On the classifier itself, we're already iterating on the confusion clusters described above — tightening label definitions, generating targeted training data for high-confusion pairs, and exploring hierarchical classification. We're also working on confidence calibration using model logits so downstream systems can treat low-confidence classifications differently, and building a continuous retraining pipeline as new finding types emerge from the evolving security landscape.

But classification is just the starting point for what small, domain-specific models can do in security tooling. We're now exploring whether the same principle — fine-tune a tiny model on a narrow, well-defined task — can extend beyond labeling findings to actually finding vulnerabilities themselves.

Early results are promising. We're training extremely small models to validate specific vulnerability classes given dataflow and code context. The first target is remote code execution: given a candidate dataflow path and the surrounding code, can a purpose-built model determine whether the RCE is real? Our initial experiments suggest it can — and that these models outperform untrained frontier models on the same task, which mirrors what we saw with the classifier.

The training approach is fundamentally different from classification. Instead of labeled examples, we're generating training data from agent traces — the reasoning chains our security agents produce as they analyze code.
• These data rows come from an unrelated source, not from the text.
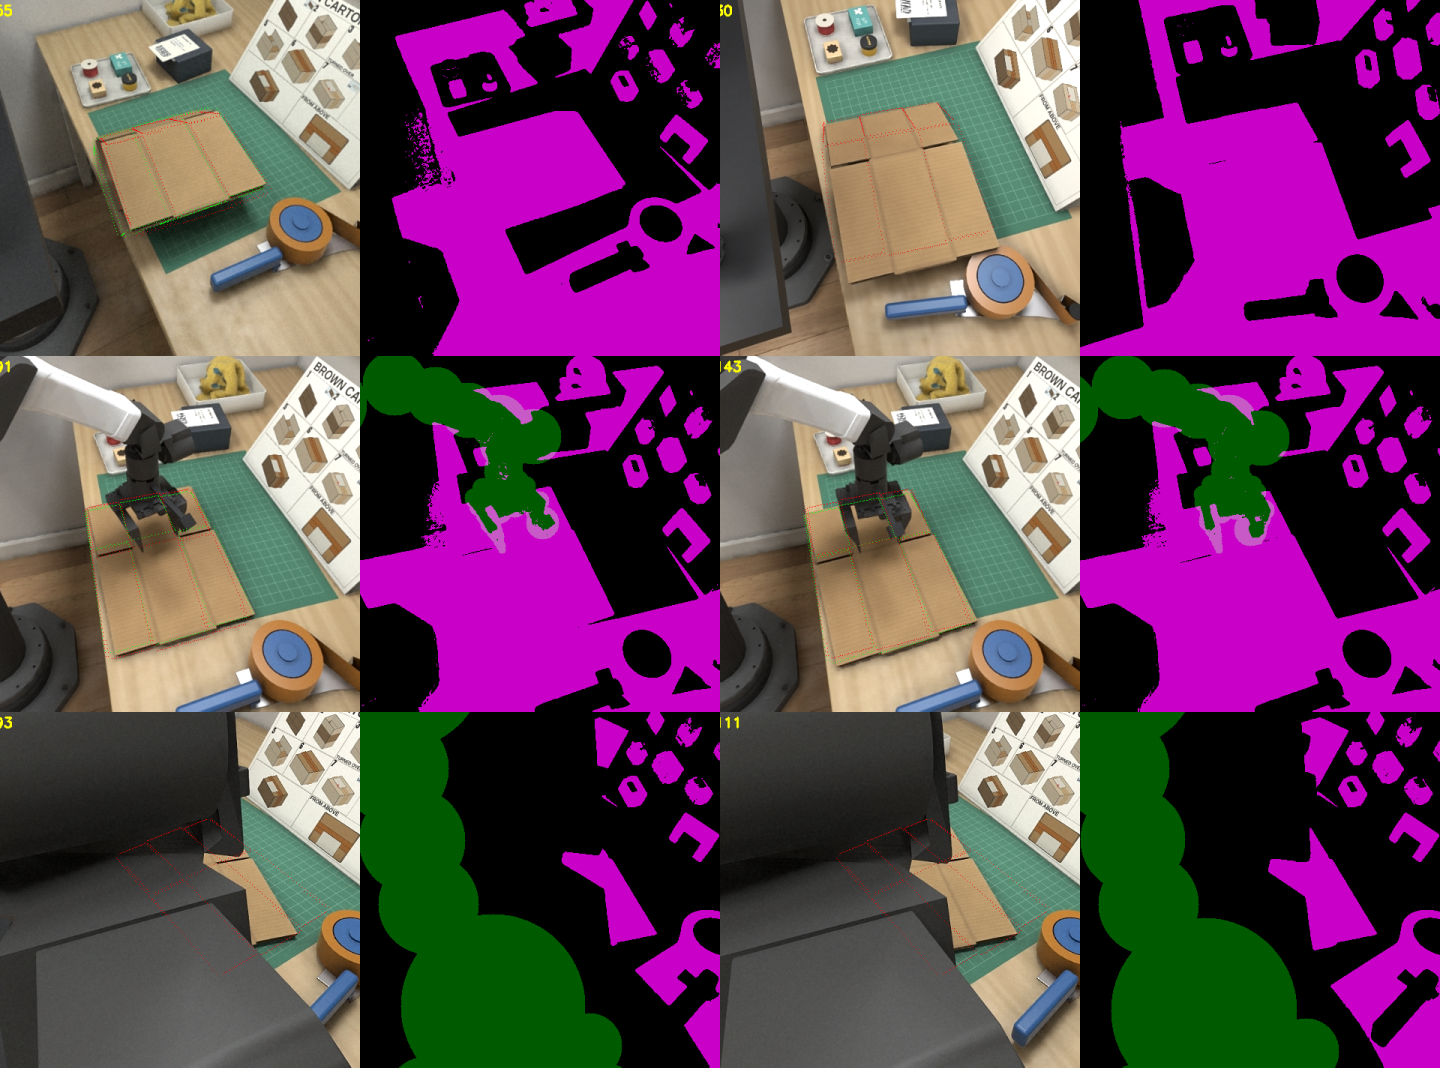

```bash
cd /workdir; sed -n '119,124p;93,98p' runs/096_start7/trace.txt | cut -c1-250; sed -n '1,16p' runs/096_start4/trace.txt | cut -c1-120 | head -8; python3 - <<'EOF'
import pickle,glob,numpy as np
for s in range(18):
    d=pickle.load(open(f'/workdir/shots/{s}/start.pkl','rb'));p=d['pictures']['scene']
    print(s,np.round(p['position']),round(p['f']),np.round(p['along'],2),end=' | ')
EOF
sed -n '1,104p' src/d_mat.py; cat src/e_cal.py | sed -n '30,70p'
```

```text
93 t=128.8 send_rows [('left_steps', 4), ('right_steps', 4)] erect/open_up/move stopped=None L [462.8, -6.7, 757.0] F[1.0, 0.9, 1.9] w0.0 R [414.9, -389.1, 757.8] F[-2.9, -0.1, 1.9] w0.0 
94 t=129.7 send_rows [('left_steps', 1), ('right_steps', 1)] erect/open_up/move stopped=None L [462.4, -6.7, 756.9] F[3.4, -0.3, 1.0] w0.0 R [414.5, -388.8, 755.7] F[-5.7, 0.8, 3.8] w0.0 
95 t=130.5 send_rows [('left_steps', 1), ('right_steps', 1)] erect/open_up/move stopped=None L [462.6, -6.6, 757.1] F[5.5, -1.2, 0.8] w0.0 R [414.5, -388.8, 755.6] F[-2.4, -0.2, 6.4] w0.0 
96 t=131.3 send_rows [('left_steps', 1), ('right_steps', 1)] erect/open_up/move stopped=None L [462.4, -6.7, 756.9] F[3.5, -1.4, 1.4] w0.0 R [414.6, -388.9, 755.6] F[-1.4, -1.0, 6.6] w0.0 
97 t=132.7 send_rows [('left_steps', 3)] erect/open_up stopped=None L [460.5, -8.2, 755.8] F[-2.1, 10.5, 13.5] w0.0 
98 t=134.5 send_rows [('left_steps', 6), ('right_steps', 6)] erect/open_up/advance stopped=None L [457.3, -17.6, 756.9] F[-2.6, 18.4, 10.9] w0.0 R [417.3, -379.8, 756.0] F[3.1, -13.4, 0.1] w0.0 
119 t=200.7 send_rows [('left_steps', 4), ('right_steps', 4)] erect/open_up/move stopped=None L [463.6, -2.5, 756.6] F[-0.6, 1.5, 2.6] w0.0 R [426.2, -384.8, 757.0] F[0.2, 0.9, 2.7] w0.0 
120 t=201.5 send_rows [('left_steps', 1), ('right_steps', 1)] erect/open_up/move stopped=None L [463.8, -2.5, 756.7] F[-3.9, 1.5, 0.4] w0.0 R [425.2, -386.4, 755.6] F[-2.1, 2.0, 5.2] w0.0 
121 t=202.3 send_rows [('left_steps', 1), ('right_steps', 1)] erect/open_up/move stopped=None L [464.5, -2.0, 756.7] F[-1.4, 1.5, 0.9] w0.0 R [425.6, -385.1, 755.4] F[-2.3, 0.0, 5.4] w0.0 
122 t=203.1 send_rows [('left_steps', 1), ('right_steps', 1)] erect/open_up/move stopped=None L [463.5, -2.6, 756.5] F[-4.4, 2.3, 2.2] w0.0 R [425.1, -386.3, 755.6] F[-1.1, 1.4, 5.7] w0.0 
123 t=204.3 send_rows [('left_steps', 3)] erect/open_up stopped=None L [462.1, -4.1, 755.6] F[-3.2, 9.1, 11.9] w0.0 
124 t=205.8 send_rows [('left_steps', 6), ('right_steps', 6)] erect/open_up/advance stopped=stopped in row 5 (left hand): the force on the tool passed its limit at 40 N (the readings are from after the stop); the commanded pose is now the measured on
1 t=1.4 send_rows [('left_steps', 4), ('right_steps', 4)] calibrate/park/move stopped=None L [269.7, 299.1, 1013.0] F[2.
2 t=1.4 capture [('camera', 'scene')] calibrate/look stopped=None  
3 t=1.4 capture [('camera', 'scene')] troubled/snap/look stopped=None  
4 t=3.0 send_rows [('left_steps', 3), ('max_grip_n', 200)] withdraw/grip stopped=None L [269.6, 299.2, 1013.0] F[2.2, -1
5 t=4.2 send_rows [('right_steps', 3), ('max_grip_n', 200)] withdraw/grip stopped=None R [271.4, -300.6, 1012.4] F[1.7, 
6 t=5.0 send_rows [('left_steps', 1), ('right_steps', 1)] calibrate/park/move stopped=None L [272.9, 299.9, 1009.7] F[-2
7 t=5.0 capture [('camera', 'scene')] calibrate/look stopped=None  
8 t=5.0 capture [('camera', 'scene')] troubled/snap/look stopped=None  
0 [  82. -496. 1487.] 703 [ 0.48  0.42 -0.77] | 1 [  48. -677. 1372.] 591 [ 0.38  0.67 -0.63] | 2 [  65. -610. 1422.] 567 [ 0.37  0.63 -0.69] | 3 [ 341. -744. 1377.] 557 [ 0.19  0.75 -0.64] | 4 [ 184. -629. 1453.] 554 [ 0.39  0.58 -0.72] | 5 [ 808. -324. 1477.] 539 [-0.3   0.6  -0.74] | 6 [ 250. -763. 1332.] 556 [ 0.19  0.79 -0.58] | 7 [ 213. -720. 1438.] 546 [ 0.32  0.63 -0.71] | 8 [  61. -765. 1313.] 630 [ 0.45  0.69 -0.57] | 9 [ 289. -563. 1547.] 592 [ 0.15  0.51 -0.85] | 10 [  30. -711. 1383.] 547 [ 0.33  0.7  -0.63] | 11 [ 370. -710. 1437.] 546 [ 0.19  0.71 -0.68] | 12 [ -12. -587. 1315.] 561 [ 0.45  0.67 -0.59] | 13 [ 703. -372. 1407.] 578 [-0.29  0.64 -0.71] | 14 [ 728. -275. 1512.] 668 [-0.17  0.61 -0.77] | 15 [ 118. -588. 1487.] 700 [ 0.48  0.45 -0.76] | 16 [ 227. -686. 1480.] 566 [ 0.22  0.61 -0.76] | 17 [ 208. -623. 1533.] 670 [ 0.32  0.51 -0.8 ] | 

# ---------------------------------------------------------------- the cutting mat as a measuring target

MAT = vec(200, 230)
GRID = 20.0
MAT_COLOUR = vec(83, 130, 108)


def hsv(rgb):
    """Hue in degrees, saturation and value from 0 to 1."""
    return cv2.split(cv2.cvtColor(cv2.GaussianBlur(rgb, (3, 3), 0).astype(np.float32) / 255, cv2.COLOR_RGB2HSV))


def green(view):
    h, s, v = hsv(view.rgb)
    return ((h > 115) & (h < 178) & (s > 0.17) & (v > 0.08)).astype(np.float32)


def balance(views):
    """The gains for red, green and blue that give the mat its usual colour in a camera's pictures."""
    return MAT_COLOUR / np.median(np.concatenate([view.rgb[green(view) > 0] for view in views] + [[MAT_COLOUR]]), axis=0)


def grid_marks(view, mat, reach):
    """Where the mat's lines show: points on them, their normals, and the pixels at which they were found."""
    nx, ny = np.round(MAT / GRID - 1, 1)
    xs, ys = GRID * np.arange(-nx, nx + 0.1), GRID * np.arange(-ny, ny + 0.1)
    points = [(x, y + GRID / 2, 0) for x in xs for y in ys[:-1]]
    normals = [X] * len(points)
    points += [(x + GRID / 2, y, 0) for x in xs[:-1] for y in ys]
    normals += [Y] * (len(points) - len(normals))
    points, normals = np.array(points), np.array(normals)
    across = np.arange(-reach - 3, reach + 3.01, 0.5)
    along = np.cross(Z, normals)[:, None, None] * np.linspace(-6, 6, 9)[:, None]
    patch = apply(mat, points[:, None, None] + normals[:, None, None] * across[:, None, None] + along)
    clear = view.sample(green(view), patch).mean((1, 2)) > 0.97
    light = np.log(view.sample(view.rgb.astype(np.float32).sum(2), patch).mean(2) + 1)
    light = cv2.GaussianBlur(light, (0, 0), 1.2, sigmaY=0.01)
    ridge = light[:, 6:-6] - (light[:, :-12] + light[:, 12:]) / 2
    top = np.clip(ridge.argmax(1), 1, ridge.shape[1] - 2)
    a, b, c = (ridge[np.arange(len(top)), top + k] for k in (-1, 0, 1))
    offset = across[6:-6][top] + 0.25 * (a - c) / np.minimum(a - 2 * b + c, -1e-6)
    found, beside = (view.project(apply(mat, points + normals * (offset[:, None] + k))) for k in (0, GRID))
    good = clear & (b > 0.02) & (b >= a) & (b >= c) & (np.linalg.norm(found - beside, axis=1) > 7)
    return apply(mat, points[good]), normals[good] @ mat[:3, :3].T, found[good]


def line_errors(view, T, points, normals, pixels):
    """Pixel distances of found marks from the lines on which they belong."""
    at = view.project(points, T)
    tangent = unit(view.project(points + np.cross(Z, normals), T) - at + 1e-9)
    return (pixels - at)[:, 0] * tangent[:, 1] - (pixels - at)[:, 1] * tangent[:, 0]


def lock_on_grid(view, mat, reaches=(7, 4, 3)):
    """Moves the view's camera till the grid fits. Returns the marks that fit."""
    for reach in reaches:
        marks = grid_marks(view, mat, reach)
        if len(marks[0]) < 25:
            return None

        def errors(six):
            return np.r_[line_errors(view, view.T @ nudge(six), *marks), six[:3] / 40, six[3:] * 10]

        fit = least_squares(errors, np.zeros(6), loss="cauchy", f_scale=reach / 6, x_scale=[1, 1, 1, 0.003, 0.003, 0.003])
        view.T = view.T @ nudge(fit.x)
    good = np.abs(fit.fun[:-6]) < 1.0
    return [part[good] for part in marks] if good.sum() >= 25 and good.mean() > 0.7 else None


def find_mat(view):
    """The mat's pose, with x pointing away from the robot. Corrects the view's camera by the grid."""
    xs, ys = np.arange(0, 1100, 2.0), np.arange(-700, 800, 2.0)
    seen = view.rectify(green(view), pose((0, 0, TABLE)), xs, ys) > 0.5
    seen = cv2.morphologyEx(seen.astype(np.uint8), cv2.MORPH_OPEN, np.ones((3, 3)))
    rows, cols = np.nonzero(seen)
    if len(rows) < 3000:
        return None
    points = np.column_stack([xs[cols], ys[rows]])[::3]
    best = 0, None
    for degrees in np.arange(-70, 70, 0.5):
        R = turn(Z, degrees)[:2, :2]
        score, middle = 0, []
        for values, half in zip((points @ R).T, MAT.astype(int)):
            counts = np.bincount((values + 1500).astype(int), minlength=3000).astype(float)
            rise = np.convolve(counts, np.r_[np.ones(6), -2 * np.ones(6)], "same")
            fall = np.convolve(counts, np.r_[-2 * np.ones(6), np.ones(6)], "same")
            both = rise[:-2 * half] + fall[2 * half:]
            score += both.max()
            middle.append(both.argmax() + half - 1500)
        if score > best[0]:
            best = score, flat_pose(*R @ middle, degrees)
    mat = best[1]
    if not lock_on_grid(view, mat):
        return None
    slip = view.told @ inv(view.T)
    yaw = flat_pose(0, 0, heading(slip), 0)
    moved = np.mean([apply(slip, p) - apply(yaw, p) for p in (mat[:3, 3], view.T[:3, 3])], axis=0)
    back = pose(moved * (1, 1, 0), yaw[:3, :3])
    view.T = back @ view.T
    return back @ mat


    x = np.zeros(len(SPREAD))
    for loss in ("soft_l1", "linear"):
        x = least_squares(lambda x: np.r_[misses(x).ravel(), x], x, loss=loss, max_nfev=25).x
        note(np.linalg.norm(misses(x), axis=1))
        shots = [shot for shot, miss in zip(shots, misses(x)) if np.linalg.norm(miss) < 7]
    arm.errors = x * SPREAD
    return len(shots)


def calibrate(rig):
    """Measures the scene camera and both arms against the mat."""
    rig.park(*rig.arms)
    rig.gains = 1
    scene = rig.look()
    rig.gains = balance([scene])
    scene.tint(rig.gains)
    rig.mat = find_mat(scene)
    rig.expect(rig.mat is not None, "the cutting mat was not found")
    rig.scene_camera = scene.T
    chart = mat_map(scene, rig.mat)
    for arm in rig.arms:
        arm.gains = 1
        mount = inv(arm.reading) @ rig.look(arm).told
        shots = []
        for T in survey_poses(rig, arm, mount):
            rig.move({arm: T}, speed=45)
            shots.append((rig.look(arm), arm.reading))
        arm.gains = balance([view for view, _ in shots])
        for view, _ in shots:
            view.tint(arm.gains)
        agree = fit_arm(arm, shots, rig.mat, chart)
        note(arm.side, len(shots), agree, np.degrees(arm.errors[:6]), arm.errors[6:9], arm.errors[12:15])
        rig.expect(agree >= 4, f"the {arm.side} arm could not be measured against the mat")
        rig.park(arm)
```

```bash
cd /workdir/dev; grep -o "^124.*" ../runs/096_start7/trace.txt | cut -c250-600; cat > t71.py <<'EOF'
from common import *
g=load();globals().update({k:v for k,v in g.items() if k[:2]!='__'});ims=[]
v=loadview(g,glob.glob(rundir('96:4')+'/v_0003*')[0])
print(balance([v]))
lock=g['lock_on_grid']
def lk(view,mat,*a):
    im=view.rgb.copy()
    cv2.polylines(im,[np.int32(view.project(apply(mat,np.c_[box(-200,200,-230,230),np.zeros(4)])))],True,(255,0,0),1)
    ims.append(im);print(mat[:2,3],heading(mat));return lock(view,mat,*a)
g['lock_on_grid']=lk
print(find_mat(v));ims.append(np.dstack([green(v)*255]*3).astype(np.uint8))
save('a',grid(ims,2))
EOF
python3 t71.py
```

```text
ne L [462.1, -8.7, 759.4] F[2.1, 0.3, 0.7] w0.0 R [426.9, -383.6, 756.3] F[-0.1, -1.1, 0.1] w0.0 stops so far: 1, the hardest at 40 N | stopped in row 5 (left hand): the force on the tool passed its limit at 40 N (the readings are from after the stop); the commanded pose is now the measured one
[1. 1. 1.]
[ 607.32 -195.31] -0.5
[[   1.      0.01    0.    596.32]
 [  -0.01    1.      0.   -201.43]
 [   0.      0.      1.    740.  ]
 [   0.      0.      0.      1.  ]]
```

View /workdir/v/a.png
This captures not just the final verdict but the analytical process: how a skilled agent follows data from source to sink, what it checks along the way, and how it distinguishes a true positive from a false alarm. Distilling that reasoning into a small model is a different kind of fine-tuning problem, and we're still early, but the direction feels right.

If this pans out, the implications are significant. Instead of relying on expensive frontier models with inconsistent behaviours for every security judgment in the pipeline, we'd have a constellation of cheap, fast, specialized models — one that classifies, one that validates RCEs, one that confirms authorization flaws — each trained on the specific reasoning patterns that matter for its task. The classifier was our proof of concept that this approach works. Now we're scaling it.